In their brain and their nervous system, they must have some kind of neural integrator circuit that, every time they take a step, notches up another 1, 2, 3, and so on, so they can find their way around by counting steps. So there’s the evidence: ants can do it, it’s likely that other insects probably do the same.
Ben - So ants on stilts will overshoot their home. Poor ants.

Why does shaving foam stop the mirror from steaming up?
Dave - In some senses, it doesn’t actually stop it steaming up. Steam is lots of little droplets of water. When the light hits it, the light gets bent and so you get a very distorted image which, when you move away from it, just looks like a kind of mist. What the shaving foam does: there are lots of detergents in it and those detergents reduce the surface tension of the film of water so it doesn’t form lots of little droplets.
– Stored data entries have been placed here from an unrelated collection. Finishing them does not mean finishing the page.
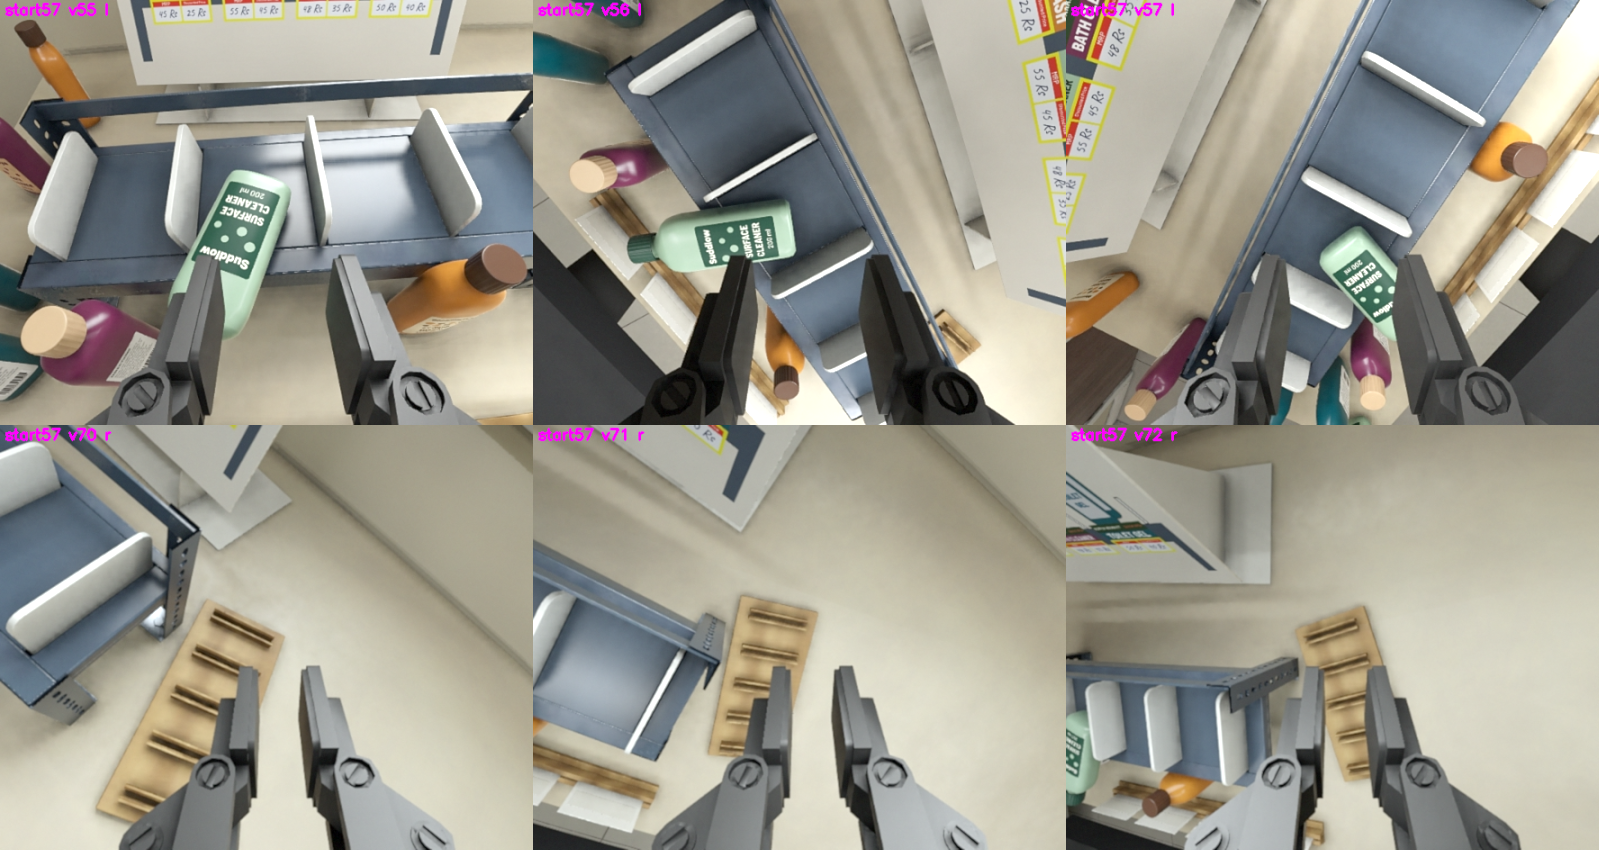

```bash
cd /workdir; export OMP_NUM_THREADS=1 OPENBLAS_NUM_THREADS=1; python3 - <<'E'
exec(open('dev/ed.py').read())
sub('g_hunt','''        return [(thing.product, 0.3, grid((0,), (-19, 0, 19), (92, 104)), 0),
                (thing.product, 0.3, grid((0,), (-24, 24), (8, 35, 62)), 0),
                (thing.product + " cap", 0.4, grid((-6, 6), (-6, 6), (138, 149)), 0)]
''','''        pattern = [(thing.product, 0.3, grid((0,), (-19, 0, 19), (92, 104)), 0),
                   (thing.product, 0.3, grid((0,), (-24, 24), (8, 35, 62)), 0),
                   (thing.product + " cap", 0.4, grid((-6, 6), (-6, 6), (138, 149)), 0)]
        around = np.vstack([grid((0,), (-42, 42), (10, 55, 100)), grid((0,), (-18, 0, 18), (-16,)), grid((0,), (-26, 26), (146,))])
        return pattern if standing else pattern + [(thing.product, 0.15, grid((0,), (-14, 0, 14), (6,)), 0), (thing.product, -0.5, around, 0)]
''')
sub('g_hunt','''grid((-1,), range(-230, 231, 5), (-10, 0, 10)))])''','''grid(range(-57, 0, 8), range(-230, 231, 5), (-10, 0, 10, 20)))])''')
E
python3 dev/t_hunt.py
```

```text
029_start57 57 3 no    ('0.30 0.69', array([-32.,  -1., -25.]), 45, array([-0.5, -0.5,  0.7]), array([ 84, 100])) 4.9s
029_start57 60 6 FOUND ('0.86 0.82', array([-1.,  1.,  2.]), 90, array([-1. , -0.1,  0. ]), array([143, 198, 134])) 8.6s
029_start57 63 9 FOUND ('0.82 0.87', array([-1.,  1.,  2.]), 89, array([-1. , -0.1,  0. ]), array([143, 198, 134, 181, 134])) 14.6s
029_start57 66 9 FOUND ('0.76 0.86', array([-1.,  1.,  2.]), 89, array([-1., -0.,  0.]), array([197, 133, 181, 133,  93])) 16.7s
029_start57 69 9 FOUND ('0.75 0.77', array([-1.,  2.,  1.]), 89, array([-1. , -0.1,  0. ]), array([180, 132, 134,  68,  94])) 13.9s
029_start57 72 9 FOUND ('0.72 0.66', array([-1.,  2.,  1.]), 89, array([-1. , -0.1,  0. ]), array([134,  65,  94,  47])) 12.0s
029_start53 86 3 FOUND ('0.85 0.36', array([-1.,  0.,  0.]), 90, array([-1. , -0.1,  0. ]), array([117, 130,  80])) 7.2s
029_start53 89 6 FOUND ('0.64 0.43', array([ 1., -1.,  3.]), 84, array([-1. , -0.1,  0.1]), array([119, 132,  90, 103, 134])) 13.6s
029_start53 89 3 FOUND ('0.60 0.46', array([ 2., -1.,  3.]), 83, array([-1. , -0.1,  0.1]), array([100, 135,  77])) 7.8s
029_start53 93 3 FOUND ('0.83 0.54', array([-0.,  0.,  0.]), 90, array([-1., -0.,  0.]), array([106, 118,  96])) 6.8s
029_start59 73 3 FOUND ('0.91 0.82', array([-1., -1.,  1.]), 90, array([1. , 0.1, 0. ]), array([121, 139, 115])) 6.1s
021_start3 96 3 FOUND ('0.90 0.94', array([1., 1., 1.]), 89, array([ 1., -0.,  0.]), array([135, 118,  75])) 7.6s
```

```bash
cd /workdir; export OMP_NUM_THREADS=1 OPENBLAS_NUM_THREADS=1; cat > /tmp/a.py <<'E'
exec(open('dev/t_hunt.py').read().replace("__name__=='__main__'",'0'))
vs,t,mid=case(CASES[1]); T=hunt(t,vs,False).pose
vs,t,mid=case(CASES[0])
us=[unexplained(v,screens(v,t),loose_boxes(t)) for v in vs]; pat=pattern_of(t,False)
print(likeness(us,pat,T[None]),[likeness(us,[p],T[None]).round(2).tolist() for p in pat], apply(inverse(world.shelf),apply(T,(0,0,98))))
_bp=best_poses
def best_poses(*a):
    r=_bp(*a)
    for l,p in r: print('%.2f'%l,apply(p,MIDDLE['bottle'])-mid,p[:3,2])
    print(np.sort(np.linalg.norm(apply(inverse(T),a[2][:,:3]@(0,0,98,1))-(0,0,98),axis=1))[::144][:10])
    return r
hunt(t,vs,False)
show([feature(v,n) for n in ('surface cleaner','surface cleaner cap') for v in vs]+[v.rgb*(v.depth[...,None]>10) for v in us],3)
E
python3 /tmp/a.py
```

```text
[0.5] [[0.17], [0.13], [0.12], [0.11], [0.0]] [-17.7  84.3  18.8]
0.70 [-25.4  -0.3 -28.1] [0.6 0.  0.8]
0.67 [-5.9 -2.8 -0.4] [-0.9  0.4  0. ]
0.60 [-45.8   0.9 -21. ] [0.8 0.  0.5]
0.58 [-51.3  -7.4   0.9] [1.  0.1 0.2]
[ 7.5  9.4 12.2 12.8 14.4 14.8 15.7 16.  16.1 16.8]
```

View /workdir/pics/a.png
It just forms a big flat sheet that you can see through much better, so you can see through it even though the water is still condensing.
Ben - So there’s literally the same amount of water there; it’s just a change in the structure of the water. So why do the droplets make it so hard to see things?
Dave - Because water has quite a high refractive index - when light hits it, it bends. If it hits this curved surface of a droplet, each one basically acts as a little tiny lens, light is bounced off in all sorts of different directions and makes it looks essentially white. This breaks up the image and makes it look misty.
Ben - Fantastic! Well very interesting. Not perhaps what you're supposed to use shaving foam for but if it works, it works.